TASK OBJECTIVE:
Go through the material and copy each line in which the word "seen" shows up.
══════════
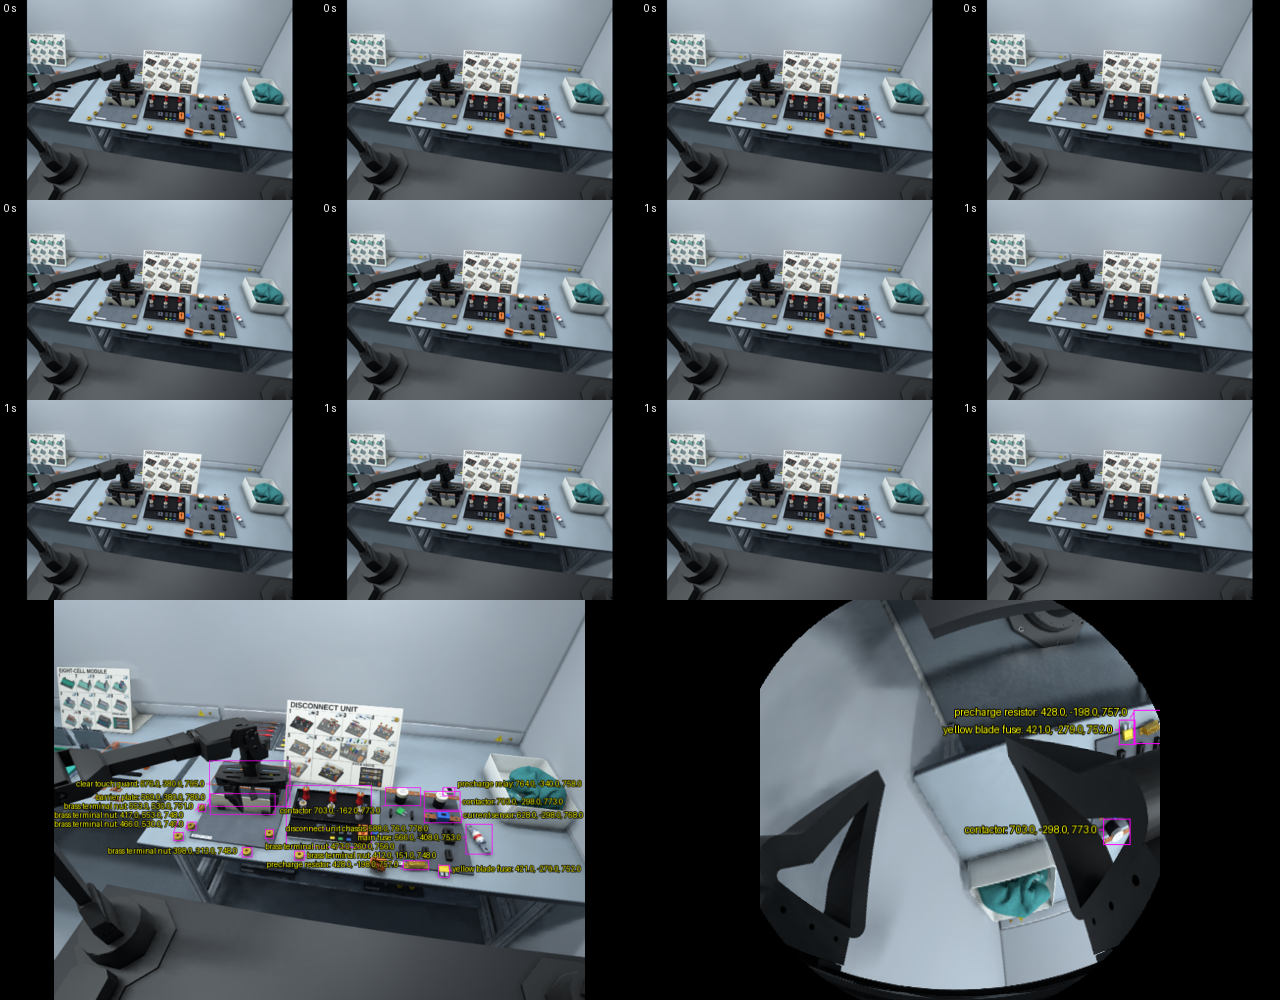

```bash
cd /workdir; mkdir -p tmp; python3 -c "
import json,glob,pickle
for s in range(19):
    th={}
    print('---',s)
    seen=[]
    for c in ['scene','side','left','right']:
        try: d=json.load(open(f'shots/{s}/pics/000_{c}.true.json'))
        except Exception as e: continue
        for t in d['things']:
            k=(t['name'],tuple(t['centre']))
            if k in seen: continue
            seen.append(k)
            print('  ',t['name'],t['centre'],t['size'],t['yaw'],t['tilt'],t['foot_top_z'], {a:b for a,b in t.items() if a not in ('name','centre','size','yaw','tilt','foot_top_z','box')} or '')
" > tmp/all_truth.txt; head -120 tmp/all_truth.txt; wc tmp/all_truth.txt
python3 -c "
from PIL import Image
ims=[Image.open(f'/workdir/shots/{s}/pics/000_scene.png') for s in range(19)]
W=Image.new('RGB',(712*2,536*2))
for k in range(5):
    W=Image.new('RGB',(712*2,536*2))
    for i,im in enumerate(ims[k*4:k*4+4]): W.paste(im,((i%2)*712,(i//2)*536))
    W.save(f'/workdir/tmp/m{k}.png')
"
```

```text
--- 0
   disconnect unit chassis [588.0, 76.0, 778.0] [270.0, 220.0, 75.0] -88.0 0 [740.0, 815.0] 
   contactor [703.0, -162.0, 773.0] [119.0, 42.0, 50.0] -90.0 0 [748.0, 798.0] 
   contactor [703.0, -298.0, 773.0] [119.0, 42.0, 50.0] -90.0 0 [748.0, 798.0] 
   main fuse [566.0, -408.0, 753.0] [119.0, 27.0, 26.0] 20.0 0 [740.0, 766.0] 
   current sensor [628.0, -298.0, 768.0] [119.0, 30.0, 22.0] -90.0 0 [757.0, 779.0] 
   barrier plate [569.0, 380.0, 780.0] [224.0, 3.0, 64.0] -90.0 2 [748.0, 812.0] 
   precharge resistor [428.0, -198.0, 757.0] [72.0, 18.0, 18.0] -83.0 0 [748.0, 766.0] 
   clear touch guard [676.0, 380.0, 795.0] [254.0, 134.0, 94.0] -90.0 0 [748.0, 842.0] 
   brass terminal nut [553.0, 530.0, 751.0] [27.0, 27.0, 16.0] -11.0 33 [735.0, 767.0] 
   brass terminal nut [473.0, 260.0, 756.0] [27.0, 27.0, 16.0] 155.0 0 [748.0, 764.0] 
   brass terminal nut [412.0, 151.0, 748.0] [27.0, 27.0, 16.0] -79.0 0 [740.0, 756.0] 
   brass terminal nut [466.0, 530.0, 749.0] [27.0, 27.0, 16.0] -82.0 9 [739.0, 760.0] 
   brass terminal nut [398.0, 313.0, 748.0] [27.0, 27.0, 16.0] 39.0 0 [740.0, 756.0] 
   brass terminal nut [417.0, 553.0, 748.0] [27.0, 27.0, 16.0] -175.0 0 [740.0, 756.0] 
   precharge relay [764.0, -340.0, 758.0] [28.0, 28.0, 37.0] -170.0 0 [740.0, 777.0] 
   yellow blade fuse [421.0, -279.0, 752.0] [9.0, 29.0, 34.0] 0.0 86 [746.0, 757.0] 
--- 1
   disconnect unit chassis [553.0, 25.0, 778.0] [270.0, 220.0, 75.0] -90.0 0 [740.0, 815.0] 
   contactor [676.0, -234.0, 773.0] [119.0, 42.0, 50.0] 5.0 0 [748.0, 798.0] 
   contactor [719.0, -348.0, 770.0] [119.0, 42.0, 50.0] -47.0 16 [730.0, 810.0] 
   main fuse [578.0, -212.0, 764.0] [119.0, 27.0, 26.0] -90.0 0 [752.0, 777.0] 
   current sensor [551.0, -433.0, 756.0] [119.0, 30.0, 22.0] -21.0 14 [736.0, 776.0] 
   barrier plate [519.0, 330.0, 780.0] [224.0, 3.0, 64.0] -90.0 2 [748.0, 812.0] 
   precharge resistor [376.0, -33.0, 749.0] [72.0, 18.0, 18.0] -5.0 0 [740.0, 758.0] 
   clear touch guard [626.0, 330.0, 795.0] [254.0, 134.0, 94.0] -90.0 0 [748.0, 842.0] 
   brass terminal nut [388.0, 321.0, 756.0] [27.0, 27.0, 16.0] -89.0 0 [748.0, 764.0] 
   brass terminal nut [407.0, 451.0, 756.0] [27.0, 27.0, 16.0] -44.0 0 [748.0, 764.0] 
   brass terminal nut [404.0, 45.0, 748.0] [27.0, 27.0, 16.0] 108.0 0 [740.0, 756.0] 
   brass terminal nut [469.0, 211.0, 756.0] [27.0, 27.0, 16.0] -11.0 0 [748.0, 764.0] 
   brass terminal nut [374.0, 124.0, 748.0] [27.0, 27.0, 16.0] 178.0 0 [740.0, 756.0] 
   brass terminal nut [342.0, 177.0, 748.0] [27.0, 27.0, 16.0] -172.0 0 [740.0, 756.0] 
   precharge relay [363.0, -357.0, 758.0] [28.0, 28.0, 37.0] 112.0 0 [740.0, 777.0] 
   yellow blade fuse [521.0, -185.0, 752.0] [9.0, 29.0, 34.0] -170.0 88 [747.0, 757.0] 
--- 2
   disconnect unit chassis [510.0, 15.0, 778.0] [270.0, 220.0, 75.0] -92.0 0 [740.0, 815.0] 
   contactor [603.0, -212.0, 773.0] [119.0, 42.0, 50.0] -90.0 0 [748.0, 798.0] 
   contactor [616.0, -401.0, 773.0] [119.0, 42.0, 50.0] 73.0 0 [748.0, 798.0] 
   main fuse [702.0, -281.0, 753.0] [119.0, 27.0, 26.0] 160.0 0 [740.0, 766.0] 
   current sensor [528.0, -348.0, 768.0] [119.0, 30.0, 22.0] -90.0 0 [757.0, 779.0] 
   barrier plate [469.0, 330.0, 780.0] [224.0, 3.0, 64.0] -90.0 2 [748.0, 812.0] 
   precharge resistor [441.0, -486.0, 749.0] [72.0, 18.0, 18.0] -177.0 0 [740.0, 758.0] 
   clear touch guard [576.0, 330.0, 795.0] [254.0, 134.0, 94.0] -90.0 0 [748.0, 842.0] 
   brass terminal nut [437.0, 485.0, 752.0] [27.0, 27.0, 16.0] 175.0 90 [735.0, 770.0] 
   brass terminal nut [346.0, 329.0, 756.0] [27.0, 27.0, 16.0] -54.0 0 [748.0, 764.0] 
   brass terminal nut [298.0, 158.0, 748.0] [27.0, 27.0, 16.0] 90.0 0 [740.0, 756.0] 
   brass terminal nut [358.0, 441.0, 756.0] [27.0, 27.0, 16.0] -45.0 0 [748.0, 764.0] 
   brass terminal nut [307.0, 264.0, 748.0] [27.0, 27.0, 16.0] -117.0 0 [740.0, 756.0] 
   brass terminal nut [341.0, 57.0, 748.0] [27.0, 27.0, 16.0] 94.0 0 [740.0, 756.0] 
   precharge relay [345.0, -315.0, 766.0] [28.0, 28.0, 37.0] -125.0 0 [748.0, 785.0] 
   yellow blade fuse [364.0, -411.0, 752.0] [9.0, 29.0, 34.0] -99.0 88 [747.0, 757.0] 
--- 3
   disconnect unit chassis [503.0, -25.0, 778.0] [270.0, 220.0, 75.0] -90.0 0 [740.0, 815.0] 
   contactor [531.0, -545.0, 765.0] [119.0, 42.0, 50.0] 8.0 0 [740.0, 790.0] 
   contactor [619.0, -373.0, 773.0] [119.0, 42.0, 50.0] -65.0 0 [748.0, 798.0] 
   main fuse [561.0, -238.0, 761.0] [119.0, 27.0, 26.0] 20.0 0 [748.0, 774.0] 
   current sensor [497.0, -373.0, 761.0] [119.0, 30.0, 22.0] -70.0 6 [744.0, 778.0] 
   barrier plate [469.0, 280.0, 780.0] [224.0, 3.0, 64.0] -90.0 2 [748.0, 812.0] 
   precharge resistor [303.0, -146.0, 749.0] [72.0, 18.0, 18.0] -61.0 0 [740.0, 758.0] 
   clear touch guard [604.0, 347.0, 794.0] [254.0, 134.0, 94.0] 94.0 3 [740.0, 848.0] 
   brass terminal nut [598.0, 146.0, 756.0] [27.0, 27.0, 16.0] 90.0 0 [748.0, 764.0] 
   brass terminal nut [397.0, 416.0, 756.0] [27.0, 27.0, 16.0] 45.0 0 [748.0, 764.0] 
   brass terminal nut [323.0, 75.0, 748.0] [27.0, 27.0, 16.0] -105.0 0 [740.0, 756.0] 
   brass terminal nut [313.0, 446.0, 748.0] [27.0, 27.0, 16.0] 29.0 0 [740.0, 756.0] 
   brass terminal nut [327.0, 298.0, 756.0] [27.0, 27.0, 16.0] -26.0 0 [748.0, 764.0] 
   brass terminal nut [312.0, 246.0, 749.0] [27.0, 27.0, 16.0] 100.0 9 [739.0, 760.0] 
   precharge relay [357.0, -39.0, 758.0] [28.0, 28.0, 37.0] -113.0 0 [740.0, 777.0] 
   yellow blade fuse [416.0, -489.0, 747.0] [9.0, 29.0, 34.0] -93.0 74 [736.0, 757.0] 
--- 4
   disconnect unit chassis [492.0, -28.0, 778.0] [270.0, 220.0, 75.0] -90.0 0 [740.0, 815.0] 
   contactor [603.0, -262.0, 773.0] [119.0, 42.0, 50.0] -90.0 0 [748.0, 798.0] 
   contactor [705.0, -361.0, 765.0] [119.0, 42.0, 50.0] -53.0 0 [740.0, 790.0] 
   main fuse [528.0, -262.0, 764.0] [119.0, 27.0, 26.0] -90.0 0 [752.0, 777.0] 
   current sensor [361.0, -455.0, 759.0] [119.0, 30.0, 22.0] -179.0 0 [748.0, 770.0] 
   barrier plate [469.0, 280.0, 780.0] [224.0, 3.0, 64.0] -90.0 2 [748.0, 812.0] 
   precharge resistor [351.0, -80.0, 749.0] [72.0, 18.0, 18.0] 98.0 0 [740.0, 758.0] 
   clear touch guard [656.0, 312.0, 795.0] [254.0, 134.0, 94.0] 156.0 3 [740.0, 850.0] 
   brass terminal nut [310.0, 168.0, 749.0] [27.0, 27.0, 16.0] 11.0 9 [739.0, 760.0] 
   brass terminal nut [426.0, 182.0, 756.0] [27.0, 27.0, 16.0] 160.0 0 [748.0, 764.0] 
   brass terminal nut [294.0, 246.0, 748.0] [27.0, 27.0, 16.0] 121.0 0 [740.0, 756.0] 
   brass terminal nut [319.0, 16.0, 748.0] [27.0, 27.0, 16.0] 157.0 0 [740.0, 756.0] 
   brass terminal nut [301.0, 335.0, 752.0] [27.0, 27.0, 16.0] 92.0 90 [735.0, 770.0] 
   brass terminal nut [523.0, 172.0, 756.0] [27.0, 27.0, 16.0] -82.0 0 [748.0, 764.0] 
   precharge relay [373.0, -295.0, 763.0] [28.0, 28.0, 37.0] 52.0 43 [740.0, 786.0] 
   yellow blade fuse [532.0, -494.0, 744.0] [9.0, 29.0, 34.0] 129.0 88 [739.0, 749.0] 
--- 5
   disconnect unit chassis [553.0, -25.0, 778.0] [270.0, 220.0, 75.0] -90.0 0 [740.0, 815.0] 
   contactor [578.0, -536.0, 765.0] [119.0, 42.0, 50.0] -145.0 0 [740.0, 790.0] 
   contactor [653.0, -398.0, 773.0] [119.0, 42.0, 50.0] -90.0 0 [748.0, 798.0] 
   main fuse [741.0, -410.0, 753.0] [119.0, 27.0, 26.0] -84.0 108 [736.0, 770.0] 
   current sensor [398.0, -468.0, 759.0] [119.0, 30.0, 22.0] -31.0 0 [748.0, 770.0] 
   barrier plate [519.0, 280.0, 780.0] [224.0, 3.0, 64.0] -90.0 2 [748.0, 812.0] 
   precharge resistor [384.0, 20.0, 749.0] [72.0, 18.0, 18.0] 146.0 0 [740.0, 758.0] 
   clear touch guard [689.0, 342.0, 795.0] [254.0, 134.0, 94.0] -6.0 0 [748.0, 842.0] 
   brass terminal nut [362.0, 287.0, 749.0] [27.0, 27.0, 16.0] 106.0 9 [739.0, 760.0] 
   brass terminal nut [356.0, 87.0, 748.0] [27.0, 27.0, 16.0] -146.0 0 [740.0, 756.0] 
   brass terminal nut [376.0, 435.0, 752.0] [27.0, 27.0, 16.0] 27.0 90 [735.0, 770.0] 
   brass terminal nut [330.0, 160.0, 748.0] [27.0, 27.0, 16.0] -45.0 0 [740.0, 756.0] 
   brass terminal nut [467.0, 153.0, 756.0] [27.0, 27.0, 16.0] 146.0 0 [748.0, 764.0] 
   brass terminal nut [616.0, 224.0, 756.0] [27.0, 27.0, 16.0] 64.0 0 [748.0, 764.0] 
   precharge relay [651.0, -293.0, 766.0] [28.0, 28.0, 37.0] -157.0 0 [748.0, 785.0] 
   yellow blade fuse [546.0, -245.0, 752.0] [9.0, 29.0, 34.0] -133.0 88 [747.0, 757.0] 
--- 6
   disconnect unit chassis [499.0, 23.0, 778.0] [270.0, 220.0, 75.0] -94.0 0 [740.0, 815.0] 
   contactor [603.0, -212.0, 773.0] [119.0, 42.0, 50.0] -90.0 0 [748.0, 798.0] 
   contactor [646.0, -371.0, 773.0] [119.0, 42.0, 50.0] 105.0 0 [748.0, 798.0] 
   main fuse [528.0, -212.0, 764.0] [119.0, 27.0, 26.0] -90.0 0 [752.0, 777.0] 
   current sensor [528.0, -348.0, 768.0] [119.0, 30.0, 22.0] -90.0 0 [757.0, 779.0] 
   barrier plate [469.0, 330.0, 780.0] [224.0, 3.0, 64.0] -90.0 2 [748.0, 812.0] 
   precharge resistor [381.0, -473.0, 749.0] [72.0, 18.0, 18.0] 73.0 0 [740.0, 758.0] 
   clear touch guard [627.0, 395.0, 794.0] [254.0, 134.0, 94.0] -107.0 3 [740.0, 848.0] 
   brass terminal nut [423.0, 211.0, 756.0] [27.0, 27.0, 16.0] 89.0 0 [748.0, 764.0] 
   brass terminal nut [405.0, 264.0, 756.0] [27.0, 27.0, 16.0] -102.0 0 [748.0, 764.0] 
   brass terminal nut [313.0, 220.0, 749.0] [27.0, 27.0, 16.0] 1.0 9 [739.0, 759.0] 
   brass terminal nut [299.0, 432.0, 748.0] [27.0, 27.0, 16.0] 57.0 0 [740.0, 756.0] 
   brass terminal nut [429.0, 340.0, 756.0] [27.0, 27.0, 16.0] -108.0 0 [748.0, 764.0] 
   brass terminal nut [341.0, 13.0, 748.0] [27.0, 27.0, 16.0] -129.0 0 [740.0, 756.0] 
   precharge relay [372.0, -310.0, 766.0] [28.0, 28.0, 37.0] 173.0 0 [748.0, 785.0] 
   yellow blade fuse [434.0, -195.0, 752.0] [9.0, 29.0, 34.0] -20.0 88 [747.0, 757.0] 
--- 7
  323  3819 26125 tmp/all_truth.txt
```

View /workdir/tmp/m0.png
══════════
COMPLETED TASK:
    seen=[]
            if k in seen: continue
            seen.append(k)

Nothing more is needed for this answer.